The ActionPlanner has been simplified to use a deterministic workflow approach. No more complex multi-step reasoning - just clean, predictable paths based on captcha type.

Core Concept

  1. Classify the captcha type (checkbox, image_selection, drag_puzzle, text)
  2. Execute deterministic workflow using only 2 tools:
    • detect(prompt) - Find objects in image (returns bounding boxes)
    • point(prompt) - Find a specific location (returns x, y coordinates)

Workflows by Captcha Type

1. Checkbox

No planning needed - just call the tool directly:

from src.planner import ActionPlanner

planner = ActionPlanner(backend="gemini")

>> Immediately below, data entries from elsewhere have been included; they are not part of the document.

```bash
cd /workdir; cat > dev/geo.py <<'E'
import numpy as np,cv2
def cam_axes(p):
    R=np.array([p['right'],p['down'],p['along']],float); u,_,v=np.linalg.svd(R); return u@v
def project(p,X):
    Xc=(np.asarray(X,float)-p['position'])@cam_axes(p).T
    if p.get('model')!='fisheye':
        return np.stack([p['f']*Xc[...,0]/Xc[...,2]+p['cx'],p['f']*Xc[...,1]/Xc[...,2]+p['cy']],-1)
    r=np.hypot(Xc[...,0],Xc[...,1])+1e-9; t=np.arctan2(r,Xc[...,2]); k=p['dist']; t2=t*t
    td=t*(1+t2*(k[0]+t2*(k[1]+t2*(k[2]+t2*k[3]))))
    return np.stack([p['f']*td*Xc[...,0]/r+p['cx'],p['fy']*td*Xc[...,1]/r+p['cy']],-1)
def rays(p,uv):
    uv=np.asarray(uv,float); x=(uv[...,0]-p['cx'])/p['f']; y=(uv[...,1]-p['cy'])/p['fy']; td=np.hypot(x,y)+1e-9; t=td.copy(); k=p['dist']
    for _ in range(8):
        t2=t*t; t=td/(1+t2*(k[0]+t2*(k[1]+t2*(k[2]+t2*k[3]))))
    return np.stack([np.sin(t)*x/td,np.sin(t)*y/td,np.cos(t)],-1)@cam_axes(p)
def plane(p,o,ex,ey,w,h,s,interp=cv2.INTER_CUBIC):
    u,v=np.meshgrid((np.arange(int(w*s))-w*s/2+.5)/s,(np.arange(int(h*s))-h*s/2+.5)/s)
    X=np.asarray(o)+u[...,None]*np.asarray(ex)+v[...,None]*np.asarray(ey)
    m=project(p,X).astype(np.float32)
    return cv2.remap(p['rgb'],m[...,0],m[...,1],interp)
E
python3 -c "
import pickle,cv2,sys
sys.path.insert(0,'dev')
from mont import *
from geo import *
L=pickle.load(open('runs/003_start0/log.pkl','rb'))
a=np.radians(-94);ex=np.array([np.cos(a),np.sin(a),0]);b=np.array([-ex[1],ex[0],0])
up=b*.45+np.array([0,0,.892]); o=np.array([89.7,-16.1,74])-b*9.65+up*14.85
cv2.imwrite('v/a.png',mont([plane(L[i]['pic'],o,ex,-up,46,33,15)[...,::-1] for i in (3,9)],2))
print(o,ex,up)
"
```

# No need to classify - just find the checkbox
# In your solver:
# location = point_tool("checkbox center")
# click(location)

2. Image Selection

Deterministic path:

  1. Classify → get instruction
  2. Get detection target
  3. Detect all instances
  4. Click each one
planner = ActionPlanner(backend="gemini")

# Step 1: Classify
classification = planner.classify("captcha.png")
# Returns: {"type": "image_selection", "instruction": "Select all traffic lights", "reasoning": "..."}

# Step 2: Get what to detect
target = planner.get_detection_target(
    instruction=classification["instruction"],
    image_path="captcha.png"
)
# Returns: "traffic light"

# Step 3 & 4: In your solver
# boxes = detect_tool(target)  # Returns [(x1, y1, x2, y2), ...]
# for box in boxes:
#     center = get_center(box)
#     click(center)

3. Drag Puzzle

Deterministic path:

  1. Classify → get instruction
  2. Get drag prompts (what to drag, where to drag)
  3. Point to find source
  4. Point to find destination
  5. Drag from source to destination
planner = ActionPlanner(backend="gemini")

# Step 1: Classify
classification = planner.classify("captcha.png")
# Returns: {"type": "drag_puzzle", "instruction": "Drag the piece to complete the puzzle", ...}

# Step 2: Get prompts for point() tool
prompts = planner.get_drag_prompts(
    instruction=classification["instruction"],
    image_path="captcha.png"
)
# Returns: {"draggable_prompt": "puzzle piece", "destination_prompt": "empty slot"}

# Step 3-5: In your solver
# source = point_tool(prompts["draggable_prompt"])
# destination = point_tool(prompts["destination_prompt"])
# drag(source, destination)

4. Text Captcha

Deterministic path:

  1. Classify
  2. Read text
  3. Type it
planner = ActionPlanner(backend="gemini")

# Step 1: Classify
classification = planner.classify("captcha.png")
# Returns: {"type": "text", "instruction": null, ...}

# Step 2: Read text
text = planner.read_text("captcha.png")
# Returns: "XyZ123"

# Step 3: In your solver
# type_text(text)

API Reference

ActionPlanner

planner = ActionPlanner(
    backend="gemini",  # or "ollama"
    model=None,  # Auto-selected based on backend
    gemini_api_key=None,  # Or set GEMINI_API_KEY env var
)

Methods

classify(image_path: str) -> dict

Classify the captcha type.

Returns:

{
    "type": "checkbox" | "image_selection" | "drag_puzzle" | "text",
    "instruction": "instruction text or None",
    "reasoning": "brief explanation"
}

get_detection_target(instruction: str, image_path: str) -> str

For image_selection captchas, get the object class to detect.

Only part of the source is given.